Sure, other languages like JavaScript, Python, or C# offer concurrency constructs too, but in my experience, they often come with added complexity, performance costs, and harder-to-read code.
Where’s the Concurrency in an AI Call?
Every LLM call is a coordination task your application makes a request, and then waits for the result.

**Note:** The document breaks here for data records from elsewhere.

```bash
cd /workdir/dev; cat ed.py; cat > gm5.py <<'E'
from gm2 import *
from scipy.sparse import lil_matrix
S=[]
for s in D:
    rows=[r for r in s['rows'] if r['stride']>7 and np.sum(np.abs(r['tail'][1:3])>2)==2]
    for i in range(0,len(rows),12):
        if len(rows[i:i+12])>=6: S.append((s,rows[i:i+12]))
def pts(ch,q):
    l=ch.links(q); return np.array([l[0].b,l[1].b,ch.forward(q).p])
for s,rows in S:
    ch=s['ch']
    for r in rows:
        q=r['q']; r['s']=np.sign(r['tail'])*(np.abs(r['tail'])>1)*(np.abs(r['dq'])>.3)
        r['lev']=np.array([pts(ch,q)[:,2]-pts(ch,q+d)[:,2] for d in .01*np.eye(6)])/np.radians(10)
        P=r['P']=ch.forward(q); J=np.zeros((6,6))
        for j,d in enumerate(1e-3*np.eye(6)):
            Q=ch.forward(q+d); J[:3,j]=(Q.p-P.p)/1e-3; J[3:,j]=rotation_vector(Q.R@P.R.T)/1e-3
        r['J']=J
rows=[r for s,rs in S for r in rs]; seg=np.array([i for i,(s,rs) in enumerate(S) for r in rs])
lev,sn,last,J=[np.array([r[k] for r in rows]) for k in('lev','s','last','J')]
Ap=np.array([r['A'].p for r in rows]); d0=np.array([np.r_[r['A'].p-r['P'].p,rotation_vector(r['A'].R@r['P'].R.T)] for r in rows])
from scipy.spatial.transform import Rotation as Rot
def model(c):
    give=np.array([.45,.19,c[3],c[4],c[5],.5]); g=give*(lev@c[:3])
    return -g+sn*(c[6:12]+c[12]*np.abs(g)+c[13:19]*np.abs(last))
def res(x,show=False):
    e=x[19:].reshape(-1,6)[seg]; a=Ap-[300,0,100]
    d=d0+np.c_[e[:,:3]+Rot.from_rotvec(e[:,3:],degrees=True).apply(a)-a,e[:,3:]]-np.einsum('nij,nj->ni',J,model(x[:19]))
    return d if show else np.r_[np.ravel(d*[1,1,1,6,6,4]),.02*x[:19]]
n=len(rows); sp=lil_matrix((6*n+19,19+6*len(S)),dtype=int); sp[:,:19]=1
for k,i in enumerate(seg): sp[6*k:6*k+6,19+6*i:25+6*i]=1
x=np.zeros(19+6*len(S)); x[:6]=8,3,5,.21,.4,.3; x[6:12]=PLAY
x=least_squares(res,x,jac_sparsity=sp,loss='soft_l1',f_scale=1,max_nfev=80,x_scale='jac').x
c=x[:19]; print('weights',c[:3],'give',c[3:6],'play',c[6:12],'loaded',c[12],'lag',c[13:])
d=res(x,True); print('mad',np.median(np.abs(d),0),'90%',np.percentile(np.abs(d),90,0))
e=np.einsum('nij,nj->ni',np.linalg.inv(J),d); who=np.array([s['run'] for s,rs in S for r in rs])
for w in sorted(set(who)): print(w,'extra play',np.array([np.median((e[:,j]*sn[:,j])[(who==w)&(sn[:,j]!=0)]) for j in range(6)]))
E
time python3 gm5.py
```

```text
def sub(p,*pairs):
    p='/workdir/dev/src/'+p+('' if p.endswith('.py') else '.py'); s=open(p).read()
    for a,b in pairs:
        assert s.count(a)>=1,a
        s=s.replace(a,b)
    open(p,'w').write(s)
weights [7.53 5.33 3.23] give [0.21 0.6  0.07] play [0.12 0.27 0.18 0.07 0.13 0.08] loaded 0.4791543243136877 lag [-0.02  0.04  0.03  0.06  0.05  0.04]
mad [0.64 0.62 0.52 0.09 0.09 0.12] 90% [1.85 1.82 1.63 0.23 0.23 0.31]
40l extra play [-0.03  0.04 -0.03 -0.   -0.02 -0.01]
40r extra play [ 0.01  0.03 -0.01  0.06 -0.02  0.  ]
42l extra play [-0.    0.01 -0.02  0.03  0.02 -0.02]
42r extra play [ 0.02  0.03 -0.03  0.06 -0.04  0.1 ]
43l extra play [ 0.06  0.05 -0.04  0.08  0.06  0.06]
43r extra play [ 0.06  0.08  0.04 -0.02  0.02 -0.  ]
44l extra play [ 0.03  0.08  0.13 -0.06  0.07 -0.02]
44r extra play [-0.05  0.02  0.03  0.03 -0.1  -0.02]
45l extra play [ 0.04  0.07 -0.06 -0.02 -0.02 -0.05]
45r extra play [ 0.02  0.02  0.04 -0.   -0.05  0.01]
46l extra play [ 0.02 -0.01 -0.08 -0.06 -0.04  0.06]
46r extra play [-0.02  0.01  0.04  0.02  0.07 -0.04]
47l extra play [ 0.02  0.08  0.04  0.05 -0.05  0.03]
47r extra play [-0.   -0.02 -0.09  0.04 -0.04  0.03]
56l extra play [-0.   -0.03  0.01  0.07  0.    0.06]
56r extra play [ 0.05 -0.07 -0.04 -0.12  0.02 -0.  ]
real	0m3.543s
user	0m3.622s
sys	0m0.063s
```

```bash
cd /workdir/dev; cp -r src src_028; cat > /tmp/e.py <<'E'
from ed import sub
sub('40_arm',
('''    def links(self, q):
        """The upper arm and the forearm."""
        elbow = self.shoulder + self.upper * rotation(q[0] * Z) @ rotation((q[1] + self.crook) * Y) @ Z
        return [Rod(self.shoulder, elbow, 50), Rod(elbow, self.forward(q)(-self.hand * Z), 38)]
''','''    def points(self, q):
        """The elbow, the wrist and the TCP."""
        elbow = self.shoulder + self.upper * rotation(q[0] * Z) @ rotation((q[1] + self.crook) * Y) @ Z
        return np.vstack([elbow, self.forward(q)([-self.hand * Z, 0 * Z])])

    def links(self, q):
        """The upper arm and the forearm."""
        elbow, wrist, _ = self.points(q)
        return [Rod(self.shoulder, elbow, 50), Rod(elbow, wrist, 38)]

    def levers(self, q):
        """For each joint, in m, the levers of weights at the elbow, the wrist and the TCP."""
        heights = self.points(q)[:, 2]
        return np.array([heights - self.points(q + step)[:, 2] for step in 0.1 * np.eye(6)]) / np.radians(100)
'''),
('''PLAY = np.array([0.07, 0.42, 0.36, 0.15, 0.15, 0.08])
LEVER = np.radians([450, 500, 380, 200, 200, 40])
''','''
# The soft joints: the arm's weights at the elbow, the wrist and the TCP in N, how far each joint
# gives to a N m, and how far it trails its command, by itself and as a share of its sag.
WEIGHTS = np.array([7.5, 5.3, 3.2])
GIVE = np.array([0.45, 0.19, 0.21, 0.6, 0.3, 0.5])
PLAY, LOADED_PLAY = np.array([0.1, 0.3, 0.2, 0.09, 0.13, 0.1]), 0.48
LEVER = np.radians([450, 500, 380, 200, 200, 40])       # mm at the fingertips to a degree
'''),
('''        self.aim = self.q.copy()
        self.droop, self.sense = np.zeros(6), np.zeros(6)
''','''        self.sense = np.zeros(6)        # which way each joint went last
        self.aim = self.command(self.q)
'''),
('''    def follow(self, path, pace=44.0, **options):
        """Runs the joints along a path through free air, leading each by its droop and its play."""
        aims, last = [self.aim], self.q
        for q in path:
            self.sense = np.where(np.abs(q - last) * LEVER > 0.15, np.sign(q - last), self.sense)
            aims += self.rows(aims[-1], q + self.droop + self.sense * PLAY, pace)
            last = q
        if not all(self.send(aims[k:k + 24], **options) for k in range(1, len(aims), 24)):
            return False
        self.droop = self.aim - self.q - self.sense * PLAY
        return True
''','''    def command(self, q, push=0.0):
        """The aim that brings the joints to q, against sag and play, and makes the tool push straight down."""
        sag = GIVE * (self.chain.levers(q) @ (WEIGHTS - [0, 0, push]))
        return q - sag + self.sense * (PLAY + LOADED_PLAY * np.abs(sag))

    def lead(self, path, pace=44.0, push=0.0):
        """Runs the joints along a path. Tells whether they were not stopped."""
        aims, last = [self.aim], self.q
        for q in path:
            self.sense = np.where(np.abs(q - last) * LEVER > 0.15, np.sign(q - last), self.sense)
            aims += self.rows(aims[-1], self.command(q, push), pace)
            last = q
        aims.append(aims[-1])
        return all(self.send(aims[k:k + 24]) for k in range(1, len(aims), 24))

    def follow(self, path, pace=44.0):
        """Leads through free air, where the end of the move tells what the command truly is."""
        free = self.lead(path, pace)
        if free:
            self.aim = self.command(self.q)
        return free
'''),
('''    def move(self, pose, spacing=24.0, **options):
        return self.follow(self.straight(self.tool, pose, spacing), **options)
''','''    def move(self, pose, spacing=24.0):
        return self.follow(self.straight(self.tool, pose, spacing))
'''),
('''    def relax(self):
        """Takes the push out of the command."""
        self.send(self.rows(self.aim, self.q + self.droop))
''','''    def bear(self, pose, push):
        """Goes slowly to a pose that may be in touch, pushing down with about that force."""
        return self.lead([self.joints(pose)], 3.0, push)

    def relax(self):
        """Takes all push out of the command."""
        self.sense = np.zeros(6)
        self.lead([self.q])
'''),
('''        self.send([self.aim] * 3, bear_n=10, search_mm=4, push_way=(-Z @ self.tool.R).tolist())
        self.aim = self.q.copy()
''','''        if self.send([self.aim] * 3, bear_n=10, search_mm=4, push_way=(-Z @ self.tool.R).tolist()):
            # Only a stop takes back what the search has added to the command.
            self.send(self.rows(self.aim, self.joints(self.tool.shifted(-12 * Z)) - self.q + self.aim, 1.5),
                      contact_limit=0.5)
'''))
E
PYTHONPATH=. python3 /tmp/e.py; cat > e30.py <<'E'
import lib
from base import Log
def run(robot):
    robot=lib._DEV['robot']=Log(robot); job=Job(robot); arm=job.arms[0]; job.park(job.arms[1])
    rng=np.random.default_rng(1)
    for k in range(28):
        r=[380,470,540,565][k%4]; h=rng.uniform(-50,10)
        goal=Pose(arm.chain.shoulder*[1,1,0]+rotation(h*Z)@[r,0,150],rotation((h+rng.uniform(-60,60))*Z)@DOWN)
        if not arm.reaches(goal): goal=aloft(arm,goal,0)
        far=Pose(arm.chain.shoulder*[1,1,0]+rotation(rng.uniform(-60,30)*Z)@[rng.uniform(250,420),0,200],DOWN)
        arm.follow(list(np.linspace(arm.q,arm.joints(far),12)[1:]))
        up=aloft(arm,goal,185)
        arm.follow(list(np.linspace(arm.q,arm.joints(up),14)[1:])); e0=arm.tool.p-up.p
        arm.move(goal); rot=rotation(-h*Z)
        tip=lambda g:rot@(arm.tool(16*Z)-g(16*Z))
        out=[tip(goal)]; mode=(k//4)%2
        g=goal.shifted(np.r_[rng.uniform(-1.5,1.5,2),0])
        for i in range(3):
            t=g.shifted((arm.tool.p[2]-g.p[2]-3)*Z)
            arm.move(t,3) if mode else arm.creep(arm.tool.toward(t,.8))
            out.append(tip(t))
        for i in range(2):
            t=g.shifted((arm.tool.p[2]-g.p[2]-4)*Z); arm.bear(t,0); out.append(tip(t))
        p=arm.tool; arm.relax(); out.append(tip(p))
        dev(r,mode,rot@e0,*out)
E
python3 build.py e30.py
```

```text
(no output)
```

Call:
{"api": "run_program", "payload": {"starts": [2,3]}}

That interaction is inherently concurrent.
Here are few concurrency design patterns I’ve found especially useful in AI workflows.
Timeout Pattern
This is one of the most common needs, make an AI call, and either get a response or fail gracefully if it takes too long.
ctx, cancel := context.WithTimeout(context.Background(), 2*time.Second)
defer cancel()
resultCh := make(chan string, 1)
go func() {
result := callLLM()
resultCh <- result
}()
select {
case res := <-resultCh:
fmt.Println("AI response:", res)
case <-ctx.Done():
fmt.Println("Timeout!")
}
This can be done in other languages too, but when you start looping, retrying, or layering logic, Go keeps things readable.
Fan-In Pattern
What if you want to query multiple LLMs in parallel and respond to the first one that replies?
Many languages offer some form of race
function (like Promise.race() in JavaScript), but if you want to collect and process all responses as they arrive, things get more complicated.
In Go, this is clean and elegant:
responses := make(chan string)
for _, model := range models {
go func(m string) {
res := queryModel(m)
responses <- res
}(model)
}
for i := 0; i < len(models); i++ {
fmt.Println(<-responses)
}
This pattern is great when you want to stream results in and process them as they come, without blocking the rest of the system.
Restore Sequencing
Let’s say you’re building an AI agent that might trigger one, two, or ten LLM calls and you won’t know how many until runtime. You want to keep the caller process running while tracking completion.
Go makes this surprisingly easy using channels embedded in request structs:
type Task struct {
Prompt string
Done chan struct{}
}
func worker(t Task) {
callLLM(t.Prompt)
t.Done <- struct{}{}
}
// ...
func caller() {
t := Task{
Prompt: "your prompt..."
Done: make(chan struct{})
}
go worker(t)
}
Now you can fire off multiple calls and wait for each Done channel to close without tracking individual tasks by ID or setting up an elaborate state machine.
Why Go Wins for LLM Workflows
- Go’s concurrency primitives (goroutines, channels, select) are native and lightweight
- No complex thread management or callback hell
- Readable, testable, composable workflows
- Perfect fit for orchestrating API-based systems like LLMs
LLM calls are just API calls but they’re unpredictable, dynamic, and can stack up fast. Go gives you the right tools to manage them cleanly and efficiently.
If you’re building AI-native tools or agentic systems, Go deserves a place in your toolbox.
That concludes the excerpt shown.